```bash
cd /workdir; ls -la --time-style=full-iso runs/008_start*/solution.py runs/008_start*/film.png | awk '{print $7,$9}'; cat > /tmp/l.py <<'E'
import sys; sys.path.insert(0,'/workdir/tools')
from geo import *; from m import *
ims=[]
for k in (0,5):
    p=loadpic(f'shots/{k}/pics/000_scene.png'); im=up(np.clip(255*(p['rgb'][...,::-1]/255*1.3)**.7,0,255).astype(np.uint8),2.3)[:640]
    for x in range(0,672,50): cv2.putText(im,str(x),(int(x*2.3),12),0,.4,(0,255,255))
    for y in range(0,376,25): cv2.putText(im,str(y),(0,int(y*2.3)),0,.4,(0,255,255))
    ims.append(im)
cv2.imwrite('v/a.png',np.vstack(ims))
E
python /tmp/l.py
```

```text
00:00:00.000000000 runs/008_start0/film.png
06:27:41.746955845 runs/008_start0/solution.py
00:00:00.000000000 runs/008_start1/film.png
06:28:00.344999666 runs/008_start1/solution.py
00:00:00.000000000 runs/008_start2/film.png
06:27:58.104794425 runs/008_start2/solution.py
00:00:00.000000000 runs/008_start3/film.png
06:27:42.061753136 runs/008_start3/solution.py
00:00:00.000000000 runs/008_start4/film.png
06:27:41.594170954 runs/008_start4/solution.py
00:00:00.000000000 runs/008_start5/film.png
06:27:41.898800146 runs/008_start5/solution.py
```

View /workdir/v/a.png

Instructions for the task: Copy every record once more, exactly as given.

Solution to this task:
```bash
cd /workdir; ls -la --time-style=full-iso runs/008_start*/solution.py runs/008_start*/film.png | awk '{print $7,$9}'; cat > /tmp/l.py <<'E'
import sys; sys.path.insert(0,'/workdir/tools')
from geo import *; from m import *
ims=[]
for k in (0,5):
    p=loadpic(f'shots/{k}/pics/000_scene.png'); im=up(np.clip(255*(p['rgb'][...,::-1]/255*1.3)**.7,0,255).astype(np.uint8),2.3)[:640]
    for x in range(0,672,50): cv2.putText(im,str(x),(int(x*2.3),12),0,.4,(0,255,255))
    for y in range(0,376,25): cv2.putText(im,str(y),(0,int(y*2.3)),0,.4,(0,255,255))
    ims.append(im)
cv2.imwrite('v/a.png',np.vstack(ims))
E
python /tmp/l.py
```

```text
00:00:00.000000000 runs/008_start0/film.png
06:27:41.746955845 runs/008_start0/solution.py
00:00:00.000000000 runs/008_start1/film.png
06:28:00.344999666 runs/008_start1/solution.py
00:00:00.000000000 runs/008_start2/film.png
06:27:58.104794425 runs/008_start2/solution.py
00:00:00.000000000 runs/008_start3/film.png
06:27:42.061753136 runs/008_start3/solution.py
00:00:00.000000000 runs/008_start4/film.png
06:27:41.594170954 runs/008_start4/solution.py
00:00:00.000000000 runs/008_start5/film.png
06:27:41.898800146 runs/008_start5/solution.py
```

View /workdir/v/a.png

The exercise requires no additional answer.